The Disposable Vaginal Speculum and Its Pediatric

Before I understood that these phrases referred to the disposable vaginal speculum inventory, I stared blankly for a short while. The thought that “extra virginal” or “virginal” could be used to describe a size made my cheeks burn with rage. I thought back to a few months ago during my clinical rotation when the preceptor held out one of the smallest specimens and said, How could the physiological status of a patient be expressed in the social construct of sexual purity? Virginity has no accepted definition in medicine or science. Furthermore, it implies that heteronormative penile-vaginal penetration is the only form of sex that truly counts.

Disposable Vaginal Speculum

But, until I made an internet search, I was unaware of how widespread this naming trend is in medicine. The term “virginal” is used to designate a small Disposable Vaginal Speculum in peer-reviewed scientific publications, and textbooks, many of which were released within the last ten years, as well as by medical supply firms. It was obvious that the terminology I used throughout my clinical rotation was not unique to a particular doctor or clinic but rather a system-wide custom. To my astonishment, the health sciences librarian and I were unable to find anything in the literature that described the origins or ongoing use of this naming technique. The scientific literature is devoid of any analysis or criticism of this harmful practice.

What I did find, however, were anonymous internet discussion boards where anxious women with vaginas asked the online community if a gynecological test could reveal their sexual experience. Those who were worried about being exposed as having “lost” their virginity and dealing with negative repercussions from their family were also included. For these people, a regular gynecological visit, a crucial component of basic care is laced with embarrassment, fear, and shame.
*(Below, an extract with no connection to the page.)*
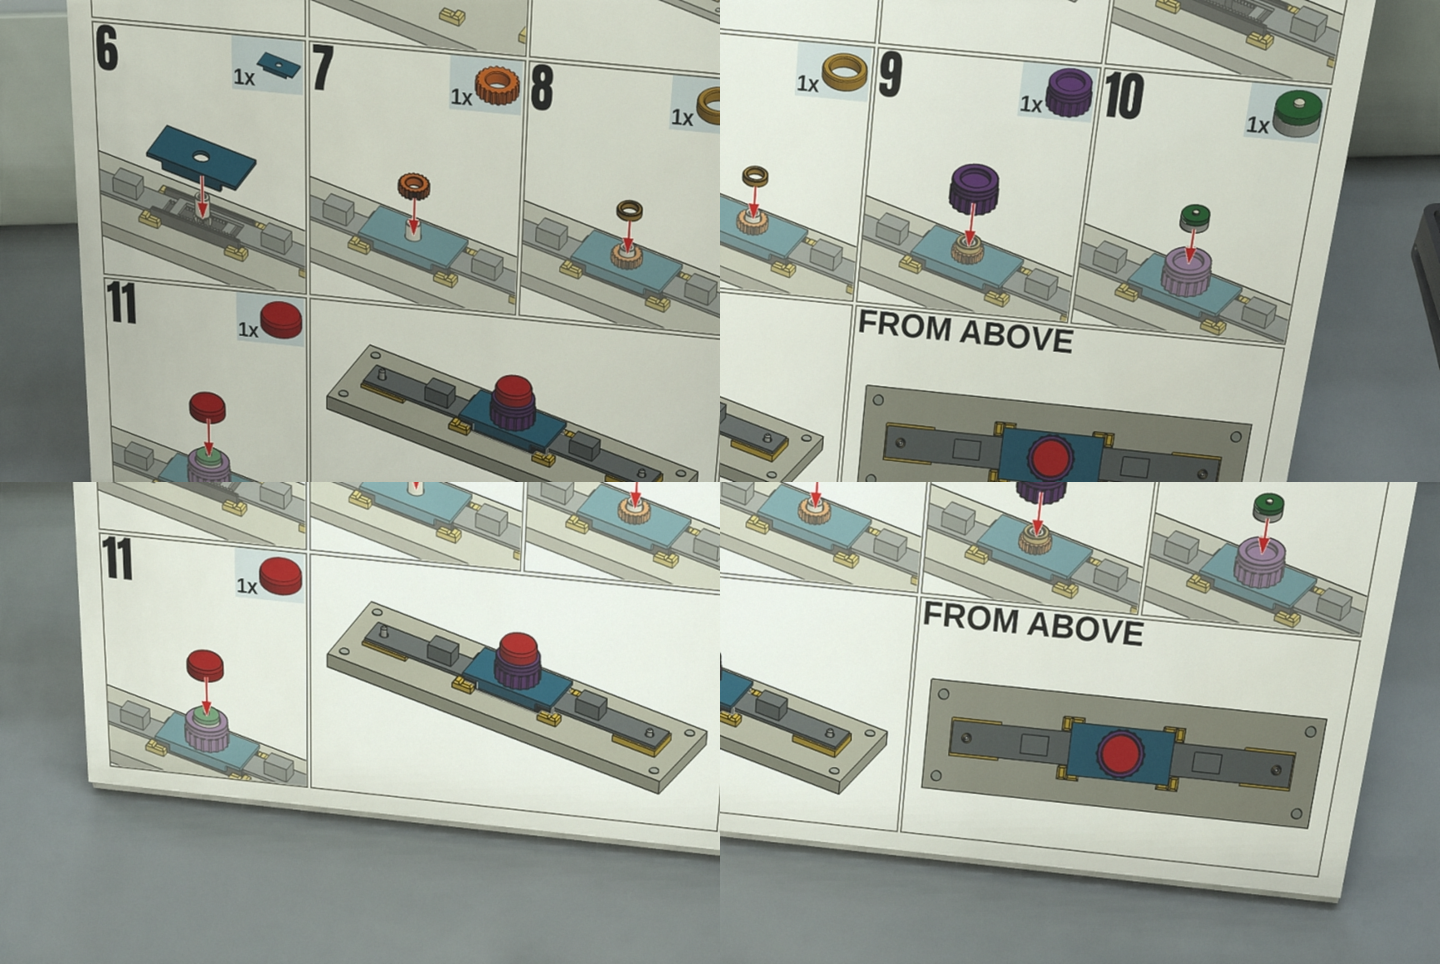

Unfortunately, patients’ worries about being judged on their virginity in a medical context are well-founded. Although there is no physiological foundation for virginity, it is nevertheless used to identify whether people with a vagina have had sex all over the world, including in the United States. 1,2 The World Health Organization reiterates that virginity is not a term used in medicine or science and strongly rejects the practice of virginity testing. 2 Vaginal laxities and hymen examination, including size and characteristics, are two characteristics frequently assessed during virginity testing. Both are incredibly subpar indications of sexual activity. 1 Hymenal features change significantly with age and between individuals. Similar to how the vaginal canal’s size and shape differ dramatically depending on the individual, age, hormones, sexual excitement, stress, and physical position. This is in line with my finding that many multiparous postmenopausal clinic patients need a “Disposable Vaginal Speculum,” as it is known. I was astonished to learn that many of my peers in the medical field were not aware of these findings when I discussed them with them. Virginity has no physiological basis. If all medical staff wear uniforms, how can we expect people to comprehend this information about their bodies?

Tight and Loose

The language surrounding sex and purity strengthens the link between physiology and virginity, further fusing social constructions with biology. The usage of terms like “tight” and “loose” to describe the sexual experience is a social construction that stems from the idea that a person’s value as a person with a vagina is determined by their chastity and worth inside the boundaries of marriage. In essence, the use of “virginal speculum” and “small speculum” interchangeably is a medicalization of this moral judgment. It implies that sexual encounters have left an irreversible mark on the body. Sexual purity is still a powerful tool for oppression and control because it is founded on arbitrary, out-of-date, and derogatory ideas about how women should act and behave. It has no place in healthcare, where the only concern should be the well-being of the patient.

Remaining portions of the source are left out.